For one thing, each jurisdiction dedicated funding in its own way. There was no uniform approach, and all their enabling statutes include threats about pulling funding if things didn’t go their way. During the negotiations, Virginia conditioned their contribution to WMATA on dramatic changes to the composition of Metro’s board. The agency capitulated.
“Because WMATA wants that money, they folded even though Maryland and D.C. never explicitly agreed to that,” says Korman. “That kind of thing creates a difficult precedent that we’re going to be wrestling with for a long time. What happens when D.C. is unhappy about something and they say, we’re going to withhold the money until you do XYZ?”
The principal union representing Metro workers, Amalgamated Transit Union Local 689, is concerned about aspects of the 2018 deal as well. Virginia and Maryland pushed a provision that would only allow operating subsidies to increase at 3 percent each year, limiting outlays for non-capital support in the future.
The union didn’t like that idea because the population growth of the region, and its jobs numbers, were already turbocharged even before Amazon moved in. Local 689 argued operating funds, which support wages and benefits for their members, needed greater flexibility to grow. But the 2018 agreement enshrines the 3 percent cap into law, they say, and limits the ability to expand the system or hire more workers.

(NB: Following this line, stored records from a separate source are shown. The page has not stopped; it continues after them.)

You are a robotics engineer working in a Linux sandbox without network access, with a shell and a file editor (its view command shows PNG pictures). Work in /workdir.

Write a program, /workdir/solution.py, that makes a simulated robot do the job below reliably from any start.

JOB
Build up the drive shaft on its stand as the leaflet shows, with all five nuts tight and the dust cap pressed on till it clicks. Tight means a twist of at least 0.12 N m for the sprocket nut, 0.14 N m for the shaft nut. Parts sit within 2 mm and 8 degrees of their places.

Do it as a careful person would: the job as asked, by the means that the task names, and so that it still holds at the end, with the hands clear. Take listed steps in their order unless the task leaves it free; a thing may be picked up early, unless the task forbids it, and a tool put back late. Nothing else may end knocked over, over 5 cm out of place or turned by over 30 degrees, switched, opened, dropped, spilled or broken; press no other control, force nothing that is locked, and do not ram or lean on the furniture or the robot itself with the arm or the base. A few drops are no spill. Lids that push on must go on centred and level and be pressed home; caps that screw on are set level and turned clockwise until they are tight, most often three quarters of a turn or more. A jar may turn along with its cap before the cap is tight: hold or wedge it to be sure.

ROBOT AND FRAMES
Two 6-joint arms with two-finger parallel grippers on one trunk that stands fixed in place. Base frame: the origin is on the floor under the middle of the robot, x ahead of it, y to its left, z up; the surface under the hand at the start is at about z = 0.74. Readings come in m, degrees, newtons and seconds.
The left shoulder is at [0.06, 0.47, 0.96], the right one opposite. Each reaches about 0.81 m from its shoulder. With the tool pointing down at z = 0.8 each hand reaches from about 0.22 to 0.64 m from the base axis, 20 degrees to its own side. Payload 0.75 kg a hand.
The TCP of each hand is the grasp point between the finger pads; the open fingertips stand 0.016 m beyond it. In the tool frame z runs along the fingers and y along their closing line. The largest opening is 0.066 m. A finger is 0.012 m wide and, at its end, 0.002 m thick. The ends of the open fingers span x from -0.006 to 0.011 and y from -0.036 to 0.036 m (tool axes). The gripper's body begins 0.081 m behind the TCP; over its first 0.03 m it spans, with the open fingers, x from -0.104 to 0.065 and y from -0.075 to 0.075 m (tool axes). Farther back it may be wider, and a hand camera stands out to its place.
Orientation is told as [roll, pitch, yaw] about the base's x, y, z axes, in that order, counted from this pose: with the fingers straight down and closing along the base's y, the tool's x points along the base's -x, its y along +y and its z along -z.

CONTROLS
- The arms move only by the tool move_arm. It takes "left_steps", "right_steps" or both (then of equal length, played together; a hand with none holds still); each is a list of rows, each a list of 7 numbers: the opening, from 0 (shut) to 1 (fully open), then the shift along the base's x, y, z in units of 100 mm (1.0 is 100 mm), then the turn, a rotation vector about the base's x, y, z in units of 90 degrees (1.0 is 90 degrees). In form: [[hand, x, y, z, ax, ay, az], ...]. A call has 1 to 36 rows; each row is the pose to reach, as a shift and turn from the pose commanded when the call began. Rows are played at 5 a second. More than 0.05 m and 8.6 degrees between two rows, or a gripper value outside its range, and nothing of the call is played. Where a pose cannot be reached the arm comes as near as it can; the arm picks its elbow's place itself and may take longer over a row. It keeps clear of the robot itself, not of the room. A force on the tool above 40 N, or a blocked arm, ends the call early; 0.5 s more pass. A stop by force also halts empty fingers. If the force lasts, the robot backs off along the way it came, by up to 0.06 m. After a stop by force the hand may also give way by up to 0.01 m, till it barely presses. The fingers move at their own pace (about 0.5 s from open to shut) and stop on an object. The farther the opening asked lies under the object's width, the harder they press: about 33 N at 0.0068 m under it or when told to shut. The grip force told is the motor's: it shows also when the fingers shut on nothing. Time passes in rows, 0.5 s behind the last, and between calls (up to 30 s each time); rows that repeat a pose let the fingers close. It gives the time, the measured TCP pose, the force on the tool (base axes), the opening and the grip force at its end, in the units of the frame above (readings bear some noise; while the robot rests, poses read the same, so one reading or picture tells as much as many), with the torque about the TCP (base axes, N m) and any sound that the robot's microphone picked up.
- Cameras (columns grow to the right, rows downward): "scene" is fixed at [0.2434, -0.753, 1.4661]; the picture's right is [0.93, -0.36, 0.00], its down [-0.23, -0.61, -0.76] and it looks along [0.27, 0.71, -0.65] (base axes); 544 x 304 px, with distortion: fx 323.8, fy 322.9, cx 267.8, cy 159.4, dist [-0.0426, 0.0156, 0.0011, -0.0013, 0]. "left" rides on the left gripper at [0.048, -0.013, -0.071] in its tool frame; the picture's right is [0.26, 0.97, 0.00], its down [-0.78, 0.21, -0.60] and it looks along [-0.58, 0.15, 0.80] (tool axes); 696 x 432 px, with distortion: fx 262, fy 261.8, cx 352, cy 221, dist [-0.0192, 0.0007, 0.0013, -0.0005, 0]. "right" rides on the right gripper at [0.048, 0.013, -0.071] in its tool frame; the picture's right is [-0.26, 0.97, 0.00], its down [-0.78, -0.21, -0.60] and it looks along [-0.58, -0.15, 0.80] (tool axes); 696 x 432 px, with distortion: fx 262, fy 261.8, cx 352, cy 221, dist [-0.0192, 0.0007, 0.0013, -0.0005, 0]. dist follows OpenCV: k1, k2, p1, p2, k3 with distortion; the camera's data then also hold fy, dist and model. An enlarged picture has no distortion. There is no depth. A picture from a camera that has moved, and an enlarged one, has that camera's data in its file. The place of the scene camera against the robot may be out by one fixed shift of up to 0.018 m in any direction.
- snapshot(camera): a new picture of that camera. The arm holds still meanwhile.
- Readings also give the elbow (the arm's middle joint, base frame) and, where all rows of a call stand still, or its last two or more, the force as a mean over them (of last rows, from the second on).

“When I’m talking to the guys, the workers, you don’t hear about the fires, the breakdown in equipment and things that we were having back in 2016,” says Raymond Jackson, president of Local 689. “But it can still be better, and then that 3 percent cap they put on top of the organization — I think that was the worst thing that they could have done.”
Then there’s the question of what happens if riders don’t return to 2019 levels, if the innovative policy changes Metro introduced in September cannot compete with the fear of the delta variant or other subsequent variants.
But those interviewed for this article seemed optimistic. Among the 30 percent of riders who have returned, mask use is almost universal. A lot of riders commended more frequent service, and said they were enjoying less crowded trains.
“COVID took a hit on it, but they’ve improved and been great on time,” says Brenda Nicodemus, stepping off a train in Dupont Circle, a mere mile from the White House. Asked why she is riding again, Nicodemus says that after eight years in Washington, “I’m a huge Metro fan, and a big supporter of public transportation.”